Directgov ceased hosting documents for the Budget from 23 March 2011, with HM Treasury becoming the sole government host. Directgov focused instead on providing information for the public on how the Budget could affect them.

===Alternative versions===
A separate website branded as DirectgovKids was designed to help children aged 5 to 11 find out about the world around them, by exploring the places and people in their local community. The Flash animated site was based around a cartoon globe, with interactive buildings including a police station, a town hall and a school.

A version of Directgov for mobile phones was available by typing direct.gov.uk/mobile into the phone's browser.

Directgov was also available through analogue teletext pages as well as digital interactive television on Freeview channel 106 until 1 July 2010, Sky until 22 December 2010 and Virgin Media until 31 March 2011.

Directgov also provided a service that covered country-wide customised maps for blue badge holders, In addition to council policies, this service also would pinpoint the location of features specific to the disabled community.

===Social media and article comments===
Directgov was active on Twitter, Facebook and YouTube.

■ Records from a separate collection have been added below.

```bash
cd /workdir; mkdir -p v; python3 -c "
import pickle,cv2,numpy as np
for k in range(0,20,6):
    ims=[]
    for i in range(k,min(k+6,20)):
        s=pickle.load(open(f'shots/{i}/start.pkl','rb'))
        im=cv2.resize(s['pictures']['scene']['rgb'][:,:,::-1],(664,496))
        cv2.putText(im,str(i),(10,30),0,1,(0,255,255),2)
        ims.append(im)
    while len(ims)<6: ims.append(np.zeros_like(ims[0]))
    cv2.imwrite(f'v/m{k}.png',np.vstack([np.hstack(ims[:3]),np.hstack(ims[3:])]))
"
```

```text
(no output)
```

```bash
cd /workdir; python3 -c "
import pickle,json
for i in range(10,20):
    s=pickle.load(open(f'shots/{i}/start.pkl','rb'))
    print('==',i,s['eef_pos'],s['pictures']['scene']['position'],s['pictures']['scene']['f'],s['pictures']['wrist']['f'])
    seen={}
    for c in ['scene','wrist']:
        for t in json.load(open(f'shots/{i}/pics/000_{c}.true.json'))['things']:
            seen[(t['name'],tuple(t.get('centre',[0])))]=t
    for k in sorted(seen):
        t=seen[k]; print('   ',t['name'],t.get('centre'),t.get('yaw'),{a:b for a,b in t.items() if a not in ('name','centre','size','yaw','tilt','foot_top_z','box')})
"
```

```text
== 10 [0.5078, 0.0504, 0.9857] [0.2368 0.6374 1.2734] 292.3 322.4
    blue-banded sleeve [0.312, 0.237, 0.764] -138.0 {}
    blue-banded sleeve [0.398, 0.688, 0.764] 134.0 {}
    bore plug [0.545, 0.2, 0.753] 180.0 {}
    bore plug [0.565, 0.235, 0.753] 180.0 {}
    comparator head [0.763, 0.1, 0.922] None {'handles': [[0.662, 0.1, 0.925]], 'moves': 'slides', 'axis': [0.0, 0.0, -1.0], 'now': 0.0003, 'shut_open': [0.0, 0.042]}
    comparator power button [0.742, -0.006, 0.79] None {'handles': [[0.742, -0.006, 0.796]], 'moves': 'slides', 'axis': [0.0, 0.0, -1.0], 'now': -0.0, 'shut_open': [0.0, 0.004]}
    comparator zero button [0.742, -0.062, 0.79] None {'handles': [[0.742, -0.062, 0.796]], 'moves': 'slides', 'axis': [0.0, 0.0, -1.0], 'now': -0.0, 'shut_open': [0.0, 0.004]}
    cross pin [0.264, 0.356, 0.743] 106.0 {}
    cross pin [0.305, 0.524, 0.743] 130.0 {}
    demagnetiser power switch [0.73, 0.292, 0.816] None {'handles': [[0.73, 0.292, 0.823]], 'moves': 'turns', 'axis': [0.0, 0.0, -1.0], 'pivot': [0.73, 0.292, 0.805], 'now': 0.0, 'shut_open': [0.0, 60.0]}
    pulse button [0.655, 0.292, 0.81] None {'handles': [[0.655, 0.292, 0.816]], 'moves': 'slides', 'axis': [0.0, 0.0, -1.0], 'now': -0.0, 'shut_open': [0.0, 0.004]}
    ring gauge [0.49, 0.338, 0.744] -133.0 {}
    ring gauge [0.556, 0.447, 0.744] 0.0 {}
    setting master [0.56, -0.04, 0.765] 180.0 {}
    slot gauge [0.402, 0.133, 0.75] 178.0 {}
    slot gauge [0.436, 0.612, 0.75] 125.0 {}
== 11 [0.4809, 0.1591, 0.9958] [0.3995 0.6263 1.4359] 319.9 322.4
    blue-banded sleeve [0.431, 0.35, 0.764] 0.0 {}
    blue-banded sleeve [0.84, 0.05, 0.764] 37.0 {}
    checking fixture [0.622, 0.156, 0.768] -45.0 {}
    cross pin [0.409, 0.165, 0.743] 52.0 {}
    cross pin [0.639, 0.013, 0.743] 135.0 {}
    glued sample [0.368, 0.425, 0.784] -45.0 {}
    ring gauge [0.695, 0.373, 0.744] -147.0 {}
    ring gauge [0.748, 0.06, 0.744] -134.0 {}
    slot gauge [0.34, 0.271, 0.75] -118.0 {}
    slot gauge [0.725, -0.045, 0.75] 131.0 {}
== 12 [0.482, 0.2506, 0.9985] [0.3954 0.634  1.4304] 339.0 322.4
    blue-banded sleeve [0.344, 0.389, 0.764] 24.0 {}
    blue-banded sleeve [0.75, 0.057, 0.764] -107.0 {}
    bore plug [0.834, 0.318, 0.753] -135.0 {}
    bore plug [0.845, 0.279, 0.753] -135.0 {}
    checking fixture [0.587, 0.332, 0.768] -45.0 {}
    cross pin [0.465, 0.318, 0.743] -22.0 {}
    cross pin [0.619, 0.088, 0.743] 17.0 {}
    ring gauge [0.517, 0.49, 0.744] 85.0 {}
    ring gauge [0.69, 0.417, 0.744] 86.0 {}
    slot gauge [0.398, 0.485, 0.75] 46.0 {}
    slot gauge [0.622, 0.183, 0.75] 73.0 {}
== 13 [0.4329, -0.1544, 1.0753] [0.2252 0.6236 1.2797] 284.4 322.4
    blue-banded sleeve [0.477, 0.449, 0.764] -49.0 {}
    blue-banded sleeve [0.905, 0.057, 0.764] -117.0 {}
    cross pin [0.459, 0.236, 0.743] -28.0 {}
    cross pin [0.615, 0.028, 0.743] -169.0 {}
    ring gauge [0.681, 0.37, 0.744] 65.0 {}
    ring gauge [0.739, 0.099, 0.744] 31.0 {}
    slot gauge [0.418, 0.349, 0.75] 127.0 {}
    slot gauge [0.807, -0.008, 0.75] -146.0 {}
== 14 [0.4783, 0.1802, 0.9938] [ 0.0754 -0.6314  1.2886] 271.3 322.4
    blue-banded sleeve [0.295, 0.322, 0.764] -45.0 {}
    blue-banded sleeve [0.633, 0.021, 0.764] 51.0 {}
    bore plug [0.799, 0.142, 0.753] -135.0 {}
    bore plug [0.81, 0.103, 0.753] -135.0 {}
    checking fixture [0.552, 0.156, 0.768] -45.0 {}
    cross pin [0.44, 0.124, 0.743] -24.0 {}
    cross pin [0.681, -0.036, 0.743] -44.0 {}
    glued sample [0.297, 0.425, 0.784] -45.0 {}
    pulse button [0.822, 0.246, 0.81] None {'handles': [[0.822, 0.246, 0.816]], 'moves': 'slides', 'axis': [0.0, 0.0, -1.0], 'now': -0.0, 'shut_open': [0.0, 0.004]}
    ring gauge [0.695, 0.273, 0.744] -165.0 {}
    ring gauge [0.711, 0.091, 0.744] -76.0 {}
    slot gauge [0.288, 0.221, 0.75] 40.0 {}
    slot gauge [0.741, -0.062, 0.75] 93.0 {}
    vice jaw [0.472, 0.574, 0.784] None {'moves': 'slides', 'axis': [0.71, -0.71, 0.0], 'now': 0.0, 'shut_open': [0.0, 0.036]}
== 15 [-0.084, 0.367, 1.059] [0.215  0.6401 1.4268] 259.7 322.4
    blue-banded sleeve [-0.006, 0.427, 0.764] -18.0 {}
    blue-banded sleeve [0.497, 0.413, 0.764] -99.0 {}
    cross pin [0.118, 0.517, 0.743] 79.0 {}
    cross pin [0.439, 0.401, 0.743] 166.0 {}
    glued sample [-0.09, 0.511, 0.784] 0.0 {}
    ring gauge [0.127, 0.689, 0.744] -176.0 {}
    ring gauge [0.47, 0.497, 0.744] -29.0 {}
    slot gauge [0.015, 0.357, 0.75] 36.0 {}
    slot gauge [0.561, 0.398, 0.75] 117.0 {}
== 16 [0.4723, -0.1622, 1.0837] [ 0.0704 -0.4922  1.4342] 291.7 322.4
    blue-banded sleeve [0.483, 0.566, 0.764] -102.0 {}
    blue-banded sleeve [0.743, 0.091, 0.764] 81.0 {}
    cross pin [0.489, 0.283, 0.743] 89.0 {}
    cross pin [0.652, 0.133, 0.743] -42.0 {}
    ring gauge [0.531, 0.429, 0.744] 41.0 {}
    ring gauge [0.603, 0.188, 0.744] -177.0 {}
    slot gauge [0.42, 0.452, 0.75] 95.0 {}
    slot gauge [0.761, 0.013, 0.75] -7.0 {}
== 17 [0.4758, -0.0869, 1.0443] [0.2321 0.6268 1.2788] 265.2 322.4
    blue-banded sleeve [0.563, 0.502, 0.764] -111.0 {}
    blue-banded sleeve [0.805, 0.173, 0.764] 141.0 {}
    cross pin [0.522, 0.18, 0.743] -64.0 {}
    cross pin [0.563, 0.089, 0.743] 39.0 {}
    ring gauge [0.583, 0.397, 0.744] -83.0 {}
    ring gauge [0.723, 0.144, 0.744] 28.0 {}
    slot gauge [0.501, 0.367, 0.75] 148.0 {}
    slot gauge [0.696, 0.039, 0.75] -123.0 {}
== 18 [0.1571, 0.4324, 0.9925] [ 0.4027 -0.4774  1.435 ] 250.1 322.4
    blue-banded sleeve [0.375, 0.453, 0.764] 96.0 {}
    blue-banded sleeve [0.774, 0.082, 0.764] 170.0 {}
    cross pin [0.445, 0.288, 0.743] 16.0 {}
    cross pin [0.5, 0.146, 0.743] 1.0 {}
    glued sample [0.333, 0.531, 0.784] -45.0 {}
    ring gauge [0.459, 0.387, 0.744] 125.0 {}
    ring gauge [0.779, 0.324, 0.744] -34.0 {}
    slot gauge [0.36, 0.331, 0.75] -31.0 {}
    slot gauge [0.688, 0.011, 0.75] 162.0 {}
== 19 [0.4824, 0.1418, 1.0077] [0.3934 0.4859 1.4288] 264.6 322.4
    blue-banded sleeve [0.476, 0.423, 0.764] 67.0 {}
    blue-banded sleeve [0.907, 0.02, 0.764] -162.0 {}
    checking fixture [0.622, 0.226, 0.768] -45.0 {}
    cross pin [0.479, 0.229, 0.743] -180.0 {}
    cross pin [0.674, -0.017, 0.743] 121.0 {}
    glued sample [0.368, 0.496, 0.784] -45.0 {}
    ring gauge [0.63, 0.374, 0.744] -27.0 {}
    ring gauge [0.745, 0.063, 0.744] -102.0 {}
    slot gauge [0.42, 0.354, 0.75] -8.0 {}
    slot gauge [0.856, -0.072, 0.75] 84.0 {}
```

In April 2010 Directgov launched a "Comment on this Article" feature on each page allowing users to give articles one of five ratings ranging from "Very useful" to "Not at all useful". Users could also leave comments of up to 500 characters about how a page could be improved, but were asked not to include any personally identifiable information. Directgov collected the data from the comments feature for use in customer insight and product improvement, and published an overview of monthly ratings online.

==Criticism==
In 2005, several internet activists affiliated with mySociety wrote Directionlessgov.com to demonstrate that they could build something better in under an hour, by using a simple web page that linked to the Google search engine. Directionlessgov was later upgraded to compare the results of Directgov's own search engine with the Google results side by side. In discussion, one of the authors wrote:

To me the [point we are] making is not that direct.gov should be licensing Google's search... it is that direct.gov should not exist at all - in practice everybody types what they want to do into Google. With the budget saved... instead optimise text and titles on government websites i.e. do some Search Engine Optimisation. Run user tests to find the terms that people search for when wanting to do things that government can help them with. Arrange that Google, Yahoo! and MSN searches for those terms take them to the correct site.

In an interview with The Guardian newspaper in August 2007, the Chief Executive of Directgov, Jayne Nickalls, responded:

Directionless does work a lot of the time. But it misses the point that Directgov joins up information for the citizen in a way that they understand. If you do a Google search you will get the information from a number of places and the citizen has to do the linking up for themself.